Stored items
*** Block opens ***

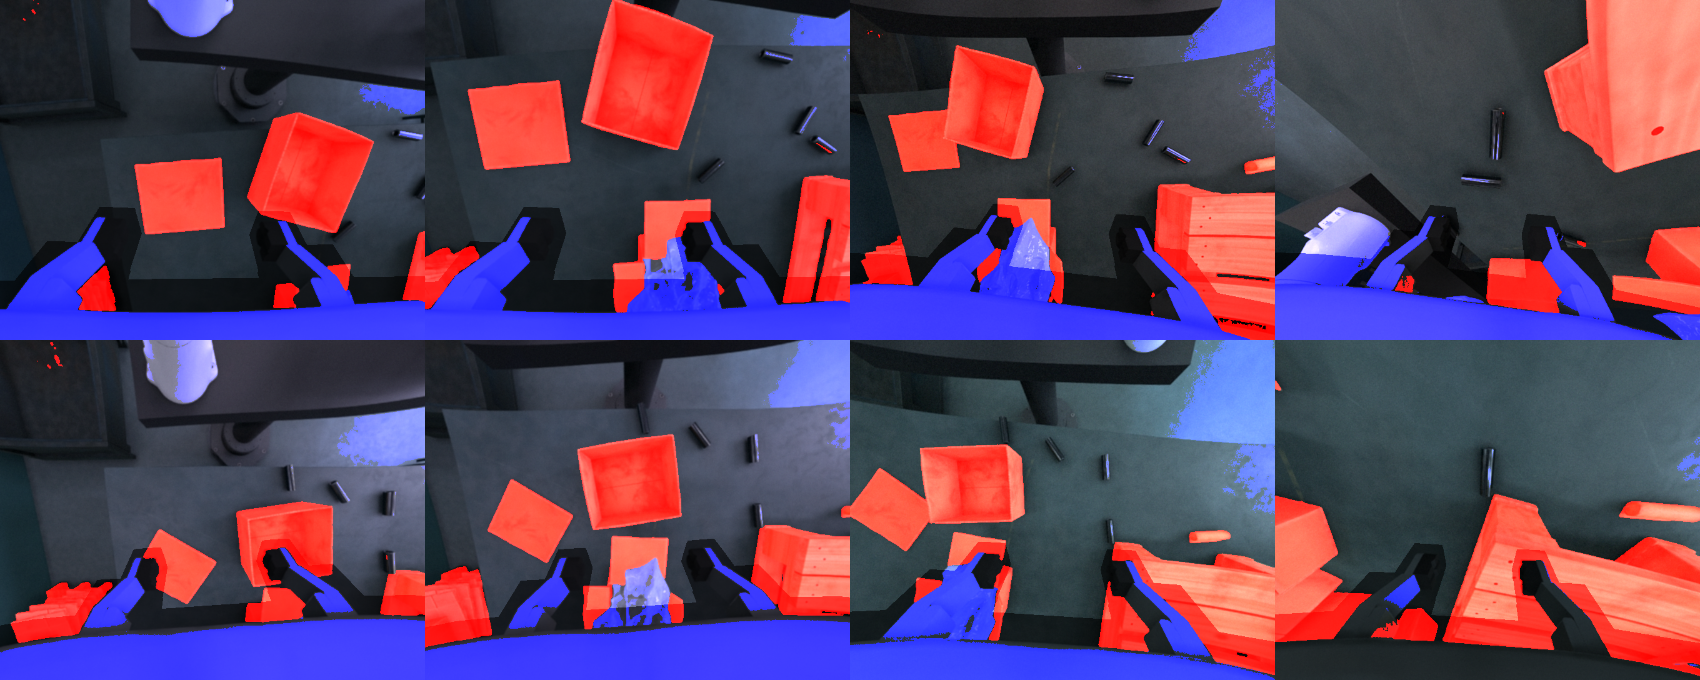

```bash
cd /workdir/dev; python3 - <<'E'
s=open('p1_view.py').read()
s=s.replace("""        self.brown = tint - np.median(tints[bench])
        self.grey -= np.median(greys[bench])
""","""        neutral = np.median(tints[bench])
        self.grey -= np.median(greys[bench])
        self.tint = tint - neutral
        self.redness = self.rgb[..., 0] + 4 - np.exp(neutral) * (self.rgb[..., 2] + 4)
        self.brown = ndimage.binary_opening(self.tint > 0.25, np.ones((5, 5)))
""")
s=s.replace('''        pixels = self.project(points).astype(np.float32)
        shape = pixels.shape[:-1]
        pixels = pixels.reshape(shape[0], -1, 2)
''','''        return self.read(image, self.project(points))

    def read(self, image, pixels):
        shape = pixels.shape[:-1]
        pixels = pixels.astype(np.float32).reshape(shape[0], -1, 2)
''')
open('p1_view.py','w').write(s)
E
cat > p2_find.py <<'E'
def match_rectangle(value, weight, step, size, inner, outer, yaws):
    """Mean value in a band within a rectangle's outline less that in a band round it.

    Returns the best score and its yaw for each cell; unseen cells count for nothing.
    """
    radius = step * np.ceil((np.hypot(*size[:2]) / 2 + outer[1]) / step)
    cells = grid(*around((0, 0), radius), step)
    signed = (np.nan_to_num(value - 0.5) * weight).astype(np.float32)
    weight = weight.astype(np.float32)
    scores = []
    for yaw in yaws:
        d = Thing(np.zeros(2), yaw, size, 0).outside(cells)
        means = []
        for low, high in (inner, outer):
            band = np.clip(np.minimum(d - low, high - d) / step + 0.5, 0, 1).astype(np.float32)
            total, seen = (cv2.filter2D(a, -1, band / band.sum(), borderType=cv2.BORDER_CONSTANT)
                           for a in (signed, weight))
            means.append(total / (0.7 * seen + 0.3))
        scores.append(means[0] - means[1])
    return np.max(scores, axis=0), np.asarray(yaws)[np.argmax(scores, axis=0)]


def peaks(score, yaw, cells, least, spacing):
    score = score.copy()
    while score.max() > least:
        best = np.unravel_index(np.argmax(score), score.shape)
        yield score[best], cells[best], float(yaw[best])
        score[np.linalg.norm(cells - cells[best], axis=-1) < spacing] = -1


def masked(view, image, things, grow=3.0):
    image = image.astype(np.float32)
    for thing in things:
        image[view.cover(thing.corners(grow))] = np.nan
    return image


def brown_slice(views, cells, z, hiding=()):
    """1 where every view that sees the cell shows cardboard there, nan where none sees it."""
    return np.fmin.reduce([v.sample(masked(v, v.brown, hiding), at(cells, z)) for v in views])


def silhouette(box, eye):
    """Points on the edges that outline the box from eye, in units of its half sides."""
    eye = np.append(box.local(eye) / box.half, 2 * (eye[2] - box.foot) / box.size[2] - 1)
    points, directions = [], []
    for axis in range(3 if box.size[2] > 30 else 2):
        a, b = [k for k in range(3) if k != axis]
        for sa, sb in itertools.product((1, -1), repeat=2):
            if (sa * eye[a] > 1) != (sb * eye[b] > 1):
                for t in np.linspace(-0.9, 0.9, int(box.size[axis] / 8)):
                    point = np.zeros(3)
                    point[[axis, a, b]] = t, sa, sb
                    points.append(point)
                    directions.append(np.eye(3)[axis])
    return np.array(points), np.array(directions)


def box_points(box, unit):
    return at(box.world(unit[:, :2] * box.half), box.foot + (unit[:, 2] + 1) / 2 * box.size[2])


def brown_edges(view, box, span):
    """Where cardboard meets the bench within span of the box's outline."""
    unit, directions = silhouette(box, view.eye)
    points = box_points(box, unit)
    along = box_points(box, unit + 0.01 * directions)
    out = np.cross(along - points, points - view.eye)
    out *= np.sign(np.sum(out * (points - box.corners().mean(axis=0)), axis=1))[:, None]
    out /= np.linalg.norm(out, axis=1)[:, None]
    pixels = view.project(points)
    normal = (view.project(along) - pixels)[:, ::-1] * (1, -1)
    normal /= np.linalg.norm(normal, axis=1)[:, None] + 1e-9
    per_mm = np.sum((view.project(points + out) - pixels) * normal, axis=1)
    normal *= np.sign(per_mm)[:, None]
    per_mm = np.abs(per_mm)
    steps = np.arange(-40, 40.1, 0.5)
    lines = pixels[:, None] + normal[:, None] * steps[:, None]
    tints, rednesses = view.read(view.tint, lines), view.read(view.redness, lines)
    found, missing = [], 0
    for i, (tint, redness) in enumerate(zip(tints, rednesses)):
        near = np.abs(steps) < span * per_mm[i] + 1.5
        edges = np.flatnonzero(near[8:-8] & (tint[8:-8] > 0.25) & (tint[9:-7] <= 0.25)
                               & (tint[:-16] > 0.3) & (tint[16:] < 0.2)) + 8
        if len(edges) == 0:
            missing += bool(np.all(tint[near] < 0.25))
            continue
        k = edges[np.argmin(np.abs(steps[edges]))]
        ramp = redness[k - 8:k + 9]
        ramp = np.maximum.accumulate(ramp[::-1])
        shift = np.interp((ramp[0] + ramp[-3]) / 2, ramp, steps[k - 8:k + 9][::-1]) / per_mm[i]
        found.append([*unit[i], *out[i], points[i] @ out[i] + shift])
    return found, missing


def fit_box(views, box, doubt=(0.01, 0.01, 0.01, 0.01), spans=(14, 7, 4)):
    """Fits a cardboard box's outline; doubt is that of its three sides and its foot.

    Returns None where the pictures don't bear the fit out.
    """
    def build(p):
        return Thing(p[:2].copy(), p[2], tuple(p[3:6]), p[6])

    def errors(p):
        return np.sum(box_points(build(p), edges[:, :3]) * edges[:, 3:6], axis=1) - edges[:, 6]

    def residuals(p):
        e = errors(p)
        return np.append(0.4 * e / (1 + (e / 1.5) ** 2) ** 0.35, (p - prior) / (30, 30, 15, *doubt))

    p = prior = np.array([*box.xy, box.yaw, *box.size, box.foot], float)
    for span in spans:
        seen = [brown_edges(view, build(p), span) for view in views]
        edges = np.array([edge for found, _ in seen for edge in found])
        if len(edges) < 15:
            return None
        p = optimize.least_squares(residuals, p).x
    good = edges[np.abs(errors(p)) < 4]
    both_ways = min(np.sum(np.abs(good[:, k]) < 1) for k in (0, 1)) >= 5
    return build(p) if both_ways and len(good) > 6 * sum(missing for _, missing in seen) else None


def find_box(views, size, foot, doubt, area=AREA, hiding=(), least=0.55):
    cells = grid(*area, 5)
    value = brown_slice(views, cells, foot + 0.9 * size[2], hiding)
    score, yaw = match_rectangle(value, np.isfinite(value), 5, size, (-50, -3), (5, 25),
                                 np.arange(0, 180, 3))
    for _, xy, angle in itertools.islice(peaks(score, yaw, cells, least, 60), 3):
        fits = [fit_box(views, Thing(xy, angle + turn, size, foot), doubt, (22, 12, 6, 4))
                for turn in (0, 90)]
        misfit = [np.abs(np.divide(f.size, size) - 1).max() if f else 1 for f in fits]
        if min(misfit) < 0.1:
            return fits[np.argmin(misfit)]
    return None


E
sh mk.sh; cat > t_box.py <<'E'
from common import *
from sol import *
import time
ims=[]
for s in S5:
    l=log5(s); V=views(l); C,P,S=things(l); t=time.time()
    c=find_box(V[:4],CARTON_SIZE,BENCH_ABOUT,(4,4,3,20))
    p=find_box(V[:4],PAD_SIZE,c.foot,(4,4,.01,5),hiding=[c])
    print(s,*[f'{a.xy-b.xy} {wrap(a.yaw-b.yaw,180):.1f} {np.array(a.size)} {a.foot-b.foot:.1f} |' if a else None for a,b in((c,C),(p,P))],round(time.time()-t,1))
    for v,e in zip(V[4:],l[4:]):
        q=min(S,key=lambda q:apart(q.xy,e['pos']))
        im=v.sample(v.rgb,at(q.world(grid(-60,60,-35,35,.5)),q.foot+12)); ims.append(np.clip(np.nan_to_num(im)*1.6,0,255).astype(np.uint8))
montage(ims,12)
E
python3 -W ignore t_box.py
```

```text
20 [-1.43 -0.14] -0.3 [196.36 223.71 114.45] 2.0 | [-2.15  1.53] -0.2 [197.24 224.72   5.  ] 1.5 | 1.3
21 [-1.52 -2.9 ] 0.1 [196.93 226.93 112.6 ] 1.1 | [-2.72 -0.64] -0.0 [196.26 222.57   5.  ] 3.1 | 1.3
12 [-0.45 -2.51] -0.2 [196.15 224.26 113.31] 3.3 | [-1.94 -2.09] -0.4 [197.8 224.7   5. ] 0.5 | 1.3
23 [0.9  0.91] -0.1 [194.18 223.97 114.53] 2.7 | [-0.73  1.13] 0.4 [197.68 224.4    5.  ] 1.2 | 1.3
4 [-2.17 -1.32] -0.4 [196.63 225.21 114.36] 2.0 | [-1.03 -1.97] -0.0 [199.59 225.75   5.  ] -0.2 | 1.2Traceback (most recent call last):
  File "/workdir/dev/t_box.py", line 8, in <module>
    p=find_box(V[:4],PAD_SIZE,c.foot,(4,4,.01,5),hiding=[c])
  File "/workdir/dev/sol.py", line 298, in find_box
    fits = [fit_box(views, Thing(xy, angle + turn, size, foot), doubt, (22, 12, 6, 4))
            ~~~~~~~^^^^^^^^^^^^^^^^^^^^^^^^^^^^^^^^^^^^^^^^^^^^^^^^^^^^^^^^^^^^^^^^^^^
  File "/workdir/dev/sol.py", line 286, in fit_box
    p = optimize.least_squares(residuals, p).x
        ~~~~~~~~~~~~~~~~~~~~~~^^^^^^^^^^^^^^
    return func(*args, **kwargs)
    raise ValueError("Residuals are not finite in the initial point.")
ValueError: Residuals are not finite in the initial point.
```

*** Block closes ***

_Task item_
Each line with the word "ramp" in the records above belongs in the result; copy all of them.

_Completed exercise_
        ramp = redness[k - 8:k + 9]
        ramp = np.maximum.accumulate(ramp[::-1])
        shift = np.interp((ramp[0] + ramp[-3]) / 2, ramp, steps[k - 8:k + 9][::-1]) / per_mm[i]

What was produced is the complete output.